Öğle yemeği tek farkla bizimkiyle aynıydı; kıymalı bezelye. Onunki domatesli ve tuzsuz, bizimki salçalı. Yanında yoğurtla bezelyesini yedikten sonra yine kuruldu benim yatağımın üstüne. Arada bizim nerede olduğumuzu kontrol eden bakışlarla oyununa kaldığı yerden devam etti.
Osman'ın Amerika'dan beklediği paket nihayet dün eline ulaştı. Gökçe gelirken, Osman'ın Amazon'dan satın aldığı fotoğraf makinasını getirdi. Yeni oyuncağa kavuşmuş gibi tüm gün makinesi elinden düşmedi. Ben bu satırları yazarken baba-kız dışarıda, gezmedeler. Tabii yeni fotoğraf makinesiyle. Osman'ın evde yaptığı birkaç deneme çekimine baktım da, gerçekten çok fark ediyor. Bundan böyle çok daha güzel fotoğrafları olacak Zeyno'nun. Ve tabii Osman hevesini alana kadar çok daha fazla.

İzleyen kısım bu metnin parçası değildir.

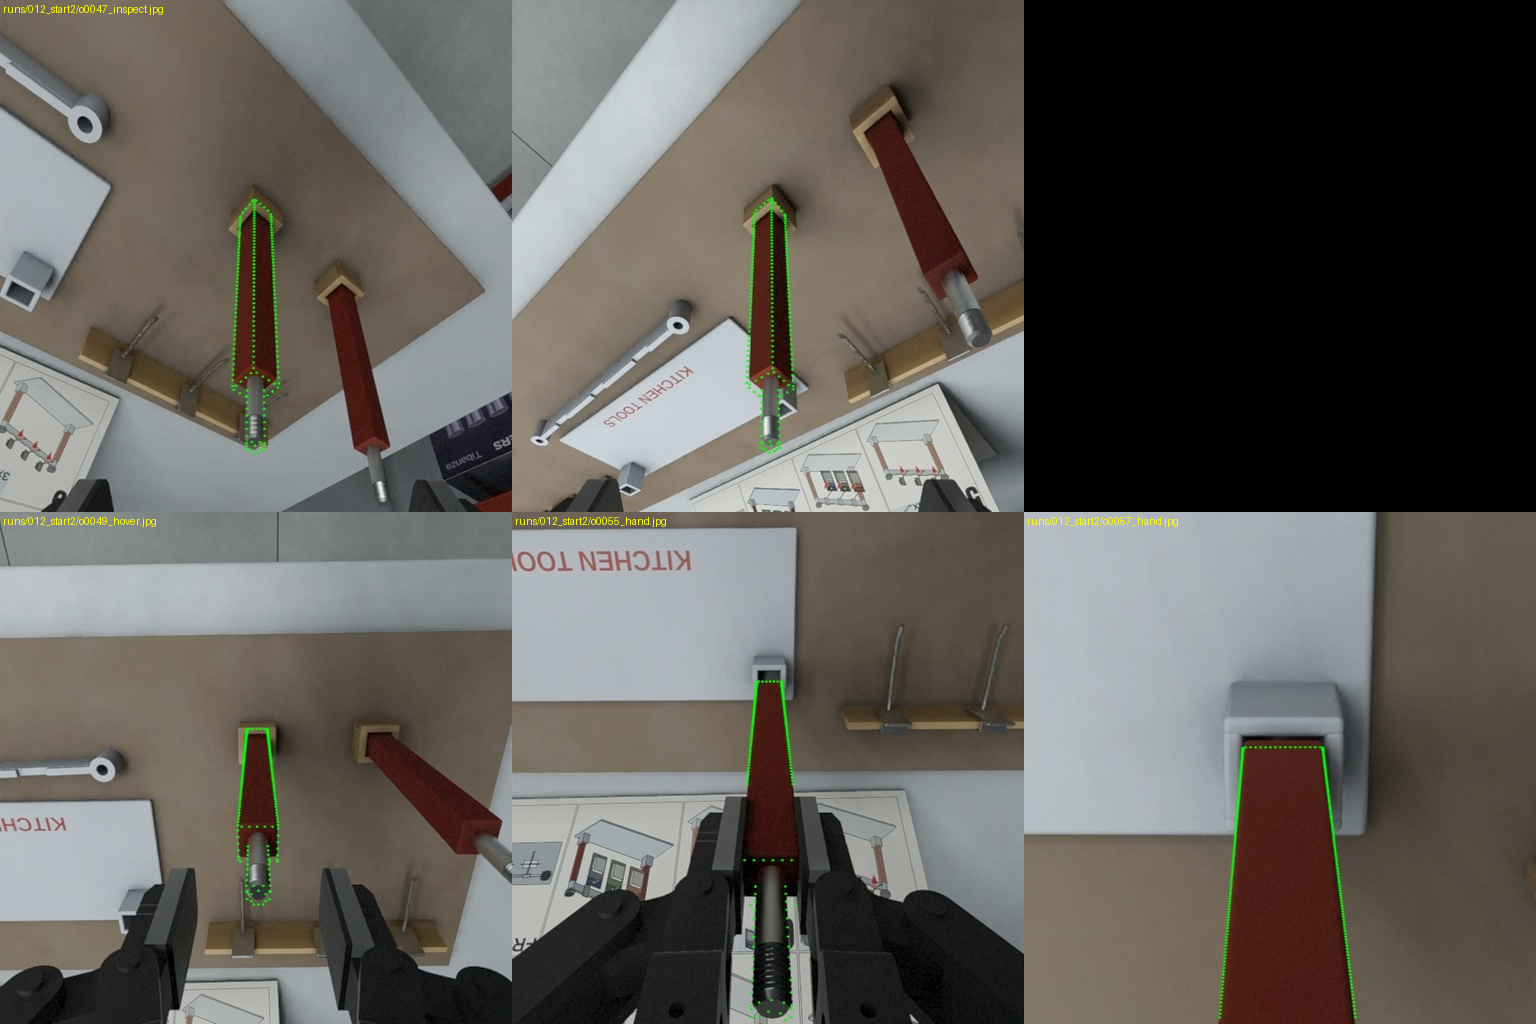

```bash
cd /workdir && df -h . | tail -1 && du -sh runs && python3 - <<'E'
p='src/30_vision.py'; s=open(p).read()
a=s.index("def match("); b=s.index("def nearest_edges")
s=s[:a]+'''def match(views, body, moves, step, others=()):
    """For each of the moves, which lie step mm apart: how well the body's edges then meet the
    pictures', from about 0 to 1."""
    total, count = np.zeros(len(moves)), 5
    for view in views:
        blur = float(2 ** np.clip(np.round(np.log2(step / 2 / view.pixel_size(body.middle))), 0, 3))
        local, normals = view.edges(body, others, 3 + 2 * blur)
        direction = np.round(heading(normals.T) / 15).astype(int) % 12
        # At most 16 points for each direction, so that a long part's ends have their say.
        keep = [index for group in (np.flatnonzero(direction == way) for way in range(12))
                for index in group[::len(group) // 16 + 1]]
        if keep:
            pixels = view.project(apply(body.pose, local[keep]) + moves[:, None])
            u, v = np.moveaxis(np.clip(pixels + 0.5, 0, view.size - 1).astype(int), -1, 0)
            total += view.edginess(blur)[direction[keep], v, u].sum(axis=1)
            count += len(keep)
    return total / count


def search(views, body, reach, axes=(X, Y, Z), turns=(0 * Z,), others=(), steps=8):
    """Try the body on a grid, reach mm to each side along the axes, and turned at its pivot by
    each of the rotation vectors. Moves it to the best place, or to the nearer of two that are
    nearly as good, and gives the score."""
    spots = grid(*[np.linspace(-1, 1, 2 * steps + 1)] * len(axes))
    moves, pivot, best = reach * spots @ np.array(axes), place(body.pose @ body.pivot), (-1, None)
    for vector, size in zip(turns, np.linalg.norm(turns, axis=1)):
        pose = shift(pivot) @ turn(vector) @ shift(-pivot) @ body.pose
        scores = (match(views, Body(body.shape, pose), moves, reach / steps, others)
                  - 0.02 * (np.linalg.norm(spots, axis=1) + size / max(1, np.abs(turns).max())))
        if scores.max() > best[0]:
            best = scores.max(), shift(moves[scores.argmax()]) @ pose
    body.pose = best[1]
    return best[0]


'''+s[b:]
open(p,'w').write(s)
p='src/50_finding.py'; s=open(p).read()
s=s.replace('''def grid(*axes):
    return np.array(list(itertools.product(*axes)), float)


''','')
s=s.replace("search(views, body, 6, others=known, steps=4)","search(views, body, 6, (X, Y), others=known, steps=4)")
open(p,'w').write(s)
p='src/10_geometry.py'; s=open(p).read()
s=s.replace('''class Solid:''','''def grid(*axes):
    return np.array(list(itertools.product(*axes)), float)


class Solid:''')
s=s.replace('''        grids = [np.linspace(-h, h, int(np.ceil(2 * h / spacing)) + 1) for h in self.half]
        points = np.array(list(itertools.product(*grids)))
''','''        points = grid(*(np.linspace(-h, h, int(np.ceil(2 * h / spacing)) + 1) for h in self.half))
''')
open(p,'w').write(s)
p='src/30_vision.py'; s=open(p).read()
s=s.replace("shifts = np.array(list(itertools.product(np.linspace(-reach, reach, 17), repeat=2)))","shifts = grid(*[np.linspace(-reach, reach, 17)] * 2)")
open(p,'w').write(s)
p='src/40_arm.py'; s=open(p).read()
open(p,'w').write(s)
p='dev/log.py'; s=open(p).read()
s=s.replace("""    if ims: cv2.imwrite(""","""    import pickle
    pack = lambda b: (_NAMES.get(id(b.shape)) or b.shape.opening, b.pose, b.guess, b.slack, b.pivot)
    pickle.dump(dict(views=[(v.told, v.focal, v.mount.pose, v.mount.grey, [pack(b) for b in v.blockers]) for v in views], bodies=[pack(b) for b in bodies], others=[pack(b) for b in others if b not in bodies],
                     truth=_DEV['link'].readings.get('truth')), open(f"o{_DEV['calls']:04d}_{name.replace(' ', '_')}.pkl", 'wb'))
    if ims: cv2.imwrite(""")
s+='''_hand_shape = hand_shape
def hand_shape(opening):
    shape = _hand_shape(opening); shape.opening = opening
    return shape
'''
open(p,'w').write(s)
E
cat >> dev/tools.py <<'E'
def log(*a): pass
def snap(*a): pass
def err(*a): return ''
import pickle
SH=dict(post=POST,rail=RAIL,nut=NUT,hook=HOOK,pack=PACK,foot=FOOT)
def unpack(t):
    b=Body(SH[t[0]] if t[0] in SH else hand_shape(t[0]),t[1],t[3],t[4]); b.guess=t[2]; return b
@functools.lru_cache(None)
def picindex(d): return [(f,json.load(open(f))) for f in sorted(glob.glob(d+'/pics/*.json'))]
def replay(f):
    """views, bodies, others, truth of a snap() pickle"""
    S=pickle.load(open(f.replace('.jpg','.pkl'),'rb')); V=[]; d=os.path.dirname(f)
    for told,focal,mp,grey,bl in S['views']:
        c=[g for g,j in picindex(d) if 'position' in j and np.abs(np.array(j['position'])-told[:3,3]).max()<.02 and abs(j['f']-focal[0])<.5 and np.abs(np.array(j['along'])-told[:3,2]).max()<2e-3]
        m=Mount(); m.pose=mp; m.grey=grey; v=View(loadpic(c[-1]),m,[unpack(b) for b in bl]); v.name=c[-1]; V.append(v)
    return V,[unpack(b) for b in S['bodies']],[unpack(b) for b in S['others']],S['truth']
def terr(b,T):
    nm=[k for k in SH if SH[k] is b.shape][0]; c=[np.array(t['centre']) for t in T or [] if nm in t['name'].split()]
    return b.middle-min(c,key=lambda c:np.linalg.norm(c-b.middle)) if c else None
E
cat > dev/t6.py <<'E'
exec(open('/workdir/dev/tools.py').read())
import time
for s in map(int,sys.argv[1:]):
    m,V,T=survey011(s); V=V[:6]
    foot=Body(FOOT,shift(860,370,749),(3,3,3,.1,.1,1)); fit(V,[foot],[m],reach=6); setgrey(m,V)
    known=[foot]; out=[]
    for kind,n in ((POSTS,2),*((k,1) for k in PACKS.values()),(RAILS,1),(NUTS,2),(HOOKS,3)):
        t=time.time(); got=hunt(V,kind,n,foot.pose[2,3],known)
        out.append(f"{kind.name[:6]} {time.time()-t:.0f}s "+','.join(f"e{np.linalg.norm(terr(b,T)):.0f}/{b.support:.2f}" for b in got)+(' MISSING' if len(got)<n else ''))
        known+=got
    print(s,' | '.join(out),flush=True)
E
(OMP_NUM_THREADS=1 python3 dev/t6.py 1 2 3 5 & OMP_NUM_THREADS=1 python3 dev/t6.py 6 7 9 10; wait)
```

Şu an saat 16:00. Her zamanki düzene göre, dışarda meyvesini yemiş olan Zeyno akşam 19:30 gibi yemeğini yiyecek. Saat 21:15 gibi de uyuyacak. Gece kaç kere kalkacağını ya da ağlayıp ağlamayacağını bilmiyorum. Dün uykuya daldıktan 1 saat kadar sonra avazı çıktı kadar ağlayarak uyanıp, biraz zor sakinleşti ama yine de sonunda yeniden uykuya dalabildi. Bakalım bu gece nasıl geçecek? Gece nasıl geçerse geçsin. Bugün Zeyno yemeklerini çok güzel yiyip, bol bol uyudu. (Az önce Osman aradı telefonla, bizimki yine uyuyormuş) Yani kocamannn bir arpa boyu yol katetti.